The Portfolio Managers

      The Fund is managed by two analysts, Edward M. Kuczma Jr. and Hao-Hung (Peter) Liao. Mr. Kuczma has been employed by Van Eck Associates Corp. since January of 2004. Prior to Mr. Kuczma’s current role of Investment Analyst, he worked in Portfolio Administration for Van Eck Associates Corp. Mr. Kuczma graduated from Georgetown University in May 2003, and has not had any other full-time permanent business experience. Mr. Liao has been employed by Van Eck Associates Corporation since the summer of 2004. Mr. Liao graduated from New York University with a Bachelor of Arts majoring in mathematics and economics in May 2004, and has not had any other full-time permanent business experience. Neither Mr. Kuczma nor Mr. Liao manage any other accounts of any type for the Adviser and neither owns any securities in the Fund.

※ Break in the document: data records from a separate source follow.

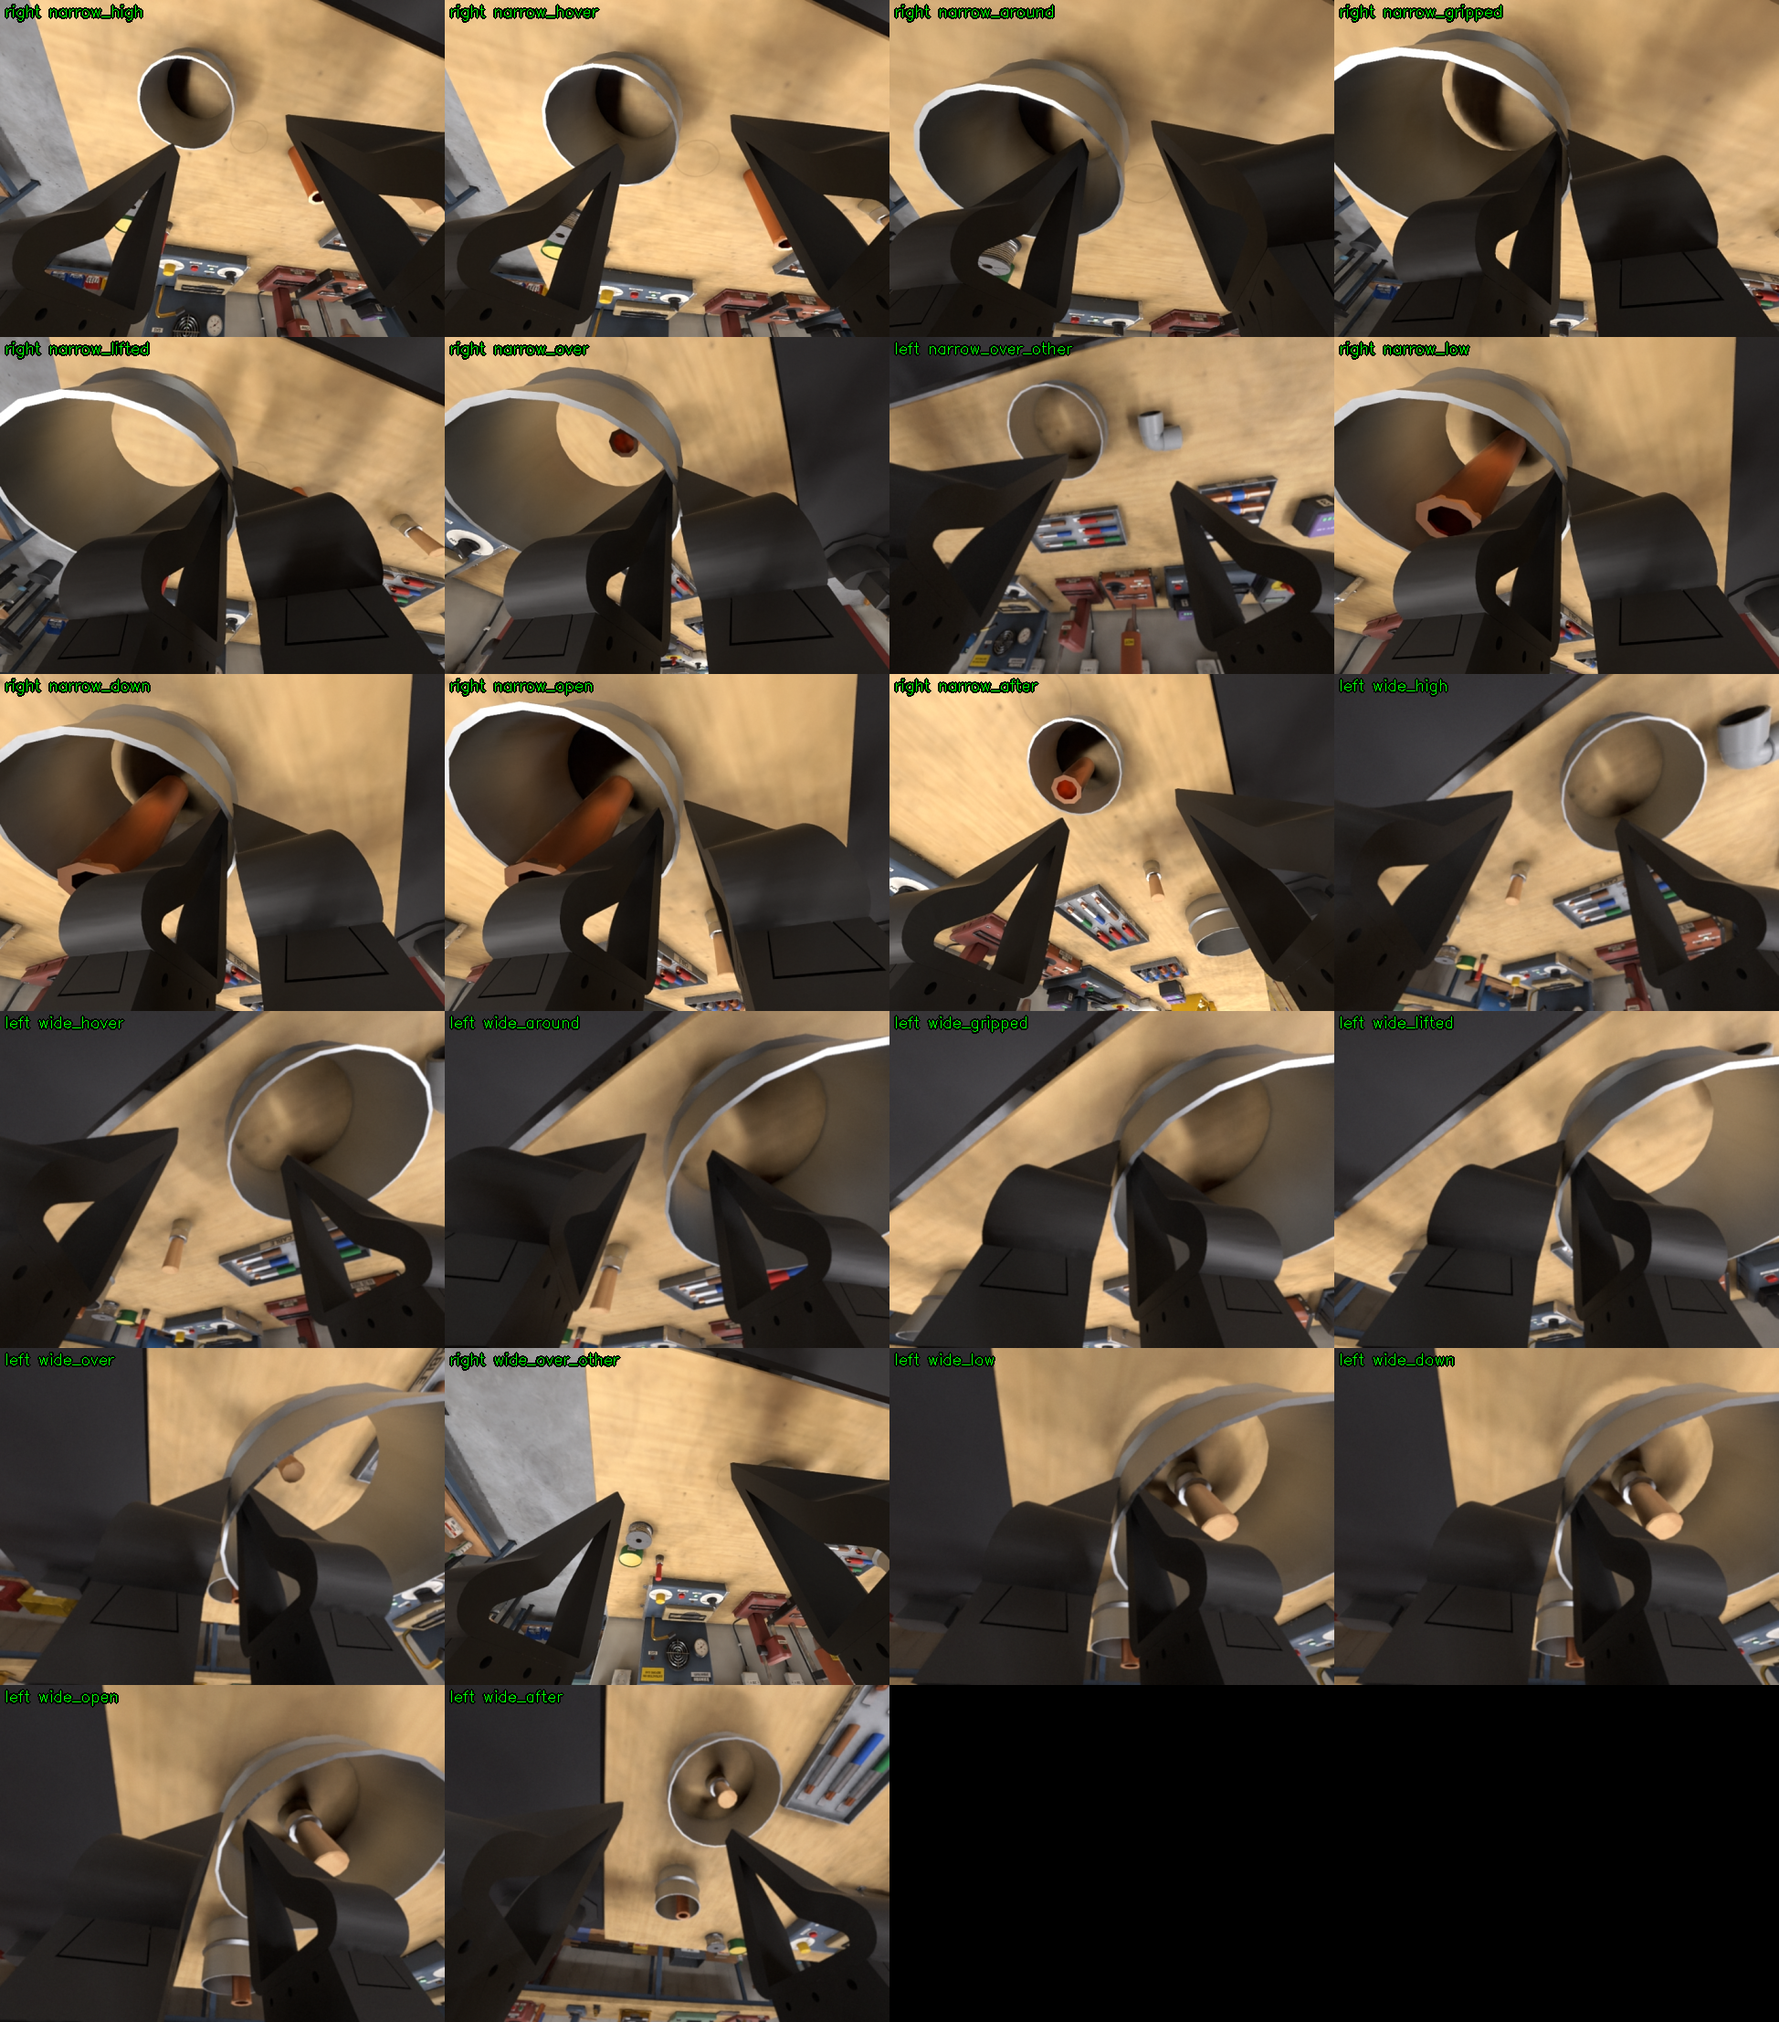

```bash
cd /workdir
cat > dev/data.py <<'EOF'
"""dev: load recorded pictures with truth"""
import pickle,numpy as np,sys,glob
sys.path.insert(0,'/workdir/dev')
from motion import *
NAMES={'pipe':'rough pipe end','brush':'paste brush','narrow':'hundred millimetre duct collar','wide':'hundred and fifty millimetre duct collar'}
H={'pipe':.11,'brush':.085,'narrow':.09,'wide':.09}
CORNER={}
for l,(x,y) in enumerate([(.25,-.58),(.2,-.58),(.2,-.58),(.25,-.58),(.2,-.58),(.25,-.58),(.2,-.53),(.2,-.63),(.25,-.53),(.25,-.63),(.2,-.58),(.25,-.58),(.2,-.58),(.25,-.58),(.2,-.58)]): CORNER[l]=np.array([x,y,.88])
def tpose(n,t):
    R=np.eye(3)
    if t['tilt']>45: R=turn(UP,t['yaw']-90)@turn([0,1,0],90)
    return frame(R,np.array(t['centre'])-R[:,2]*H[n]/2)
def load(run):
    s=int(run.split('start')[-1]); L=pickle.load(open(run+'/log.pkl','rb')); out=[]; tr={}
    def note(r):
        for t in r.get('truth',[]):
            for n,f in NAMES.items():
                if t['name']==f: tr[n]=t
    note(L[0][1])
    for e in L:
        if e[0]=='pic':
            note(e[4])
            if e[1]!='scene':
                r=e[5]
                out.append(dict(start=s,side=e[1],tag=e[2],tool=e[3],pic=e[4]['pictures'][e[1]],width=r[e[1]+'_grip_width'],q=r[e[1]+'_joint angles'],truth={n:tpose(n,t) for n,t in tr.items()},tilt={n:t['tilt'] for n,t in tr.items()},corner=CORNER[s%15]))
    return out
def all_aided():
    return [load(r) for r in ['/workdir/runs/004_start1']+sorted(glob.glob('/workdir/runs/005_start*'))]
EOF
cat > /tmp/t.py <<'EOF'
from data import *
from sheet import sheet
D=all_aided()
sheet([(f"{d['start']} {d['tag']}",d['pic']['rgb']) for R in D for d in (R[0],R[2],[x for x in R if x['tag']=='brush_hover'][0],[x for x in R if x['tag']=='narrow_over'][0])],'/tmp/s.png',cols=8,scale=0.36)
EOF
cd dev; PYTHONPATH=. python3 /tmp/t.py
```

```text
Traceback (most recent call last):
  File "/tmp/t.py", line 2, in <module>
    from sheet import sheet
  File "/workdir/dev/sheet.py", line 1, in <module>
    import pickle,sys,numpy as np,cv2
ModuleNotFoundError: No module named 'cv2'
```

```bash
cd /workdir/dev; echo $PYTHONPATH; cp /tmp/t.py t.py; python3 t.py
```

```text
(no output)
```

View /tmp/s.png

Portfolio Managers Compensation

     The portfolio managers are paid a base salary and a bonus. The bonus is based upon the quality of investment analysis and the management of the Fund. The quality of management of the Fund includes issues of replication, rebalancing, portfolio monitoring, efficient operation, among other factors. Managers who oversee accounts with significantly different fee structures are generally compensated by discretionary bonus rather than a set formula to help reduce potential conflicts of interest. At times, the Adviser and affiliates manage accounts with incentive fees.

Portfolio Manager Share Ownership

     Neither Mr. Kuczma nor Mr. Liao own any securities in any of the Van Eck complex of funds, including the Fund.

Additional Expenses

          The Adviser pays out of its management fee an Index license fee equal to .04% of the aggregate net assets of the Fund to the Amex.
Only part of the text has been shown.